June 09, 2014
Coal Fired Power Consumption Slowing in China
by Robert Kropp
Carbon Tracker and the Association for Sustainable and Responsible Investment in Asia report that
investors need to consider the implications of significant stranded assets in China's coal sector.
For years, coal has been the fuel of choice to power China's rapidly growing economy. The
inevitable result has been severe environmental stress in the form of air pollution, to an extent
that the nation's sustainability is threatened.
In a new report, Carbon
Tracker and the Association for Sustainable and
Responsible Investment in Asia (ASrIA) document the extent to which China has decoupled
coal-fired power generation from it economic growth. The decoupling is pronounced enough, the
report states, that as much as 40% of total installed coal-fired capacity could be stranded by the
end of this decade.
Furthermore, the report continues, "thermal coal reserves and
resources constitute significant future supply that could be at risk from an early-peaking demand
future." The report urges investors to reassess "exposure to assets with the greatest value-at-risk
as a result of stranding."
The reason for the current decoupling of coal power from
economic growth are several, beginning with China's centralized government.
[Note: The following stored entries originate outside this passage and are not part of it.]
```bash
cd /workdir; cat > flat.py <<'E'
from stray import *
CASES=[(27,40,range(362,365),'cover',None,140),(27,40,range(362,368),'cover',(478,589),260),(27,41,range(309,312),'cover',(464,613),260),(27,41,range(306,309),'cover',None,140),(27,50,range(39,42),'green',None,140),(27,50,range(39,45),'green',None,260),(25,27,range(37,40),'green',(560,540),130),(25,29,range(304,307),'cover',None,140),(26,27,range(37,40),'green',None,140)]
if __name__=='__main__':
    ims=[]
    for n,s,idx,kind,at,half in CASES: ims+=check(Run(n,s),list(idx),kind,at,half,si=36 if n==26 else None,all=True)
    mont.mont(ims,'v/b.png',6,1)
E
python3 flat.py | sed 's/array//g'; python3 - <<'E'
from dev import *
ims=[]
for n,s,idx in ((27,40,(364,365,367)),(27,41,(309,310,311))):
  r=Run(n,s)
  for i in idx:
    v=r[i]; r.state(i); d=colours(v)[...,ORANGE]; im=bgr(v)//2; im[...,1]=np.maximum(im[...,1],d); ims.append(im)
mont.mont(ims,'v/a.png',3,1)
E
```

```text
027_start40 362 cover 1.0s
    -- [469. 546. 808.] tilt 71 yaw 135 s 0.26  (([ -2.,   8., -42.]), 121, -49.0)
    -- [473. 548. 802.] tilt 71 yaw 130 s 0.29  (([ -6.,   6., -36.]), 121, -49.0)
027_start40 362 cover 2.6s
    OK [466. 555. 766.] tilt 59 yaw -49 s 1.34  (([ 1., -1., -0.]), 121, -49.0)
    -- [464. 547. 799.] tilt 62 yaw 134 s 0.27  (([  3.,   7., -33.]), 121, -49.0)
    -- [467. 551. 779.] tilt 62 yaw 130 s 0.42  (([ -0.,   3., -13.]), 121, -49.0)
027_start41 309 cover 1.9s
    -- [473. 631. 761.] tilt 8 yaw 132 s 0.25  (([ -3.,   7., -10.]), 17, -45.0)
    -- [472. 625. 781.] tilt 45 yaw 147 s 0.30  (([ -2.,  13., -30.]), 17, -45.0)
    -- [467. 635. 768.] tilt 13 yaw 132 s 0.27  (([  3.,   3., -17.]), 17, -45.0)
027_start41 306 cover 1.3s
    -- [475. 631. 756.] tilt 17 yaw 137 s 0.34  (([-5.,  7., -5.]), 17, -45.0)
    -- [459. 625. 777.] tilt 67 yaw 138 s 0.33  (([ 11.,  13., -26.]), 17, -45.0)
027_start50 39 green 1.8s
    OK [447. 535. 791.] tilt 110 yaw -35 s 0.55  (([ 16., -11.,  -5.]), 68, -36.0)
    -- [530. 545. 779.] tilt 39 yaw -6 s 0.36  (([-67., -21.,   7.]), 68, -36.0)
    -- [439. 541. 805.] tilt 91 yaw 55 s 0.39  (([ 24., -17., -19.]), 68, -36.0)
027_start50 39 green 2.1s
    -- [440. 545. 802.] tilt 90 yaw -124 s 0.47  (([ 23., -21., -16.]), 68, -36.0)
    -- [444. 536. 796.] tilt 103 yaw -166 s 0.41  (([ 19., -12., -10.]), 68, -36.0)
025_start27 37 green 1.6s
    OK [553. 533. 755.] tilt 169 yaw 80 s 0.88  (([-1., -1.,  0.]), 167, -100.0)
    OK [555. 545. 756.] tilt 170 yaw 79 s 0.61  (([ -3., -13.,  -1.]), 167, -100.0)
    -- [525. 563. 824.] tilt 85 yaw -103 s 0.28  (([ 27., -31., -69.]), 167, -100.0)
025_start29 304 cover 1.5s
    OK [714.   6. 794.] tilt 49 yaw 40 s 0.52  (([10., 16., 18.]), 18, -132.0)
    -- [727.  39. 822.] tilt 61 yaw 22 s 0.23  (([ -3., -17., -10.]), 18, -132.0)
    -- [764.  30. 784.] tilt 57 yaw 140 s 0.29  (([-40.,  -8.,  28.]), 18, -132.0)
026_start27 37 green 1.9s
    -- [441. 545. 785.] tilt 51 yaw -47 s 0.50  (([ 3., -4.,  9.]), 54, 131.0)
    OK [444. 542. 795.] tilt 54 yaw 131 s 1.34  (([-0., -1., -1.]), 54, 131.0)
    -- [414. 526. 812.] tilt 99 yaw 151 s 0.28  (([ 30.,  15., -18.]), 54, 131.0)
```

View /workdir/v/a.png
In response to the
nation's air pollution crisis, the government has established ambitious goals for reducing reliance
on coal by 2020. "Further environmental regulatory developments are likely," the report states,
"with the policy landscape continuing to shift against contributors to these environmental
China’s shale gas reserves are the largest of any nation in the world, and the
report details how the nation is turning to natural gas as an alternative to coal. Also,
"Significant progress is being made with renewable energy sources, particularly solar and wind
where the rate of installations is increasing at a record level."
The implications of such
a scenario for investors are clear. Recent increases in domestic production leave exporters, which
previously supplied the Chinese market, with excessive supplies of coal. And while Chinese
companies have 20 years’ worth of proven reserves booked already, they spent $21 billion on further
exploration in 2013.
The report concludes with recommendations for investors,
policymakers, and companies. Most of the recommendations call for transparent reporting by
companies of potentially stranded assets on their books.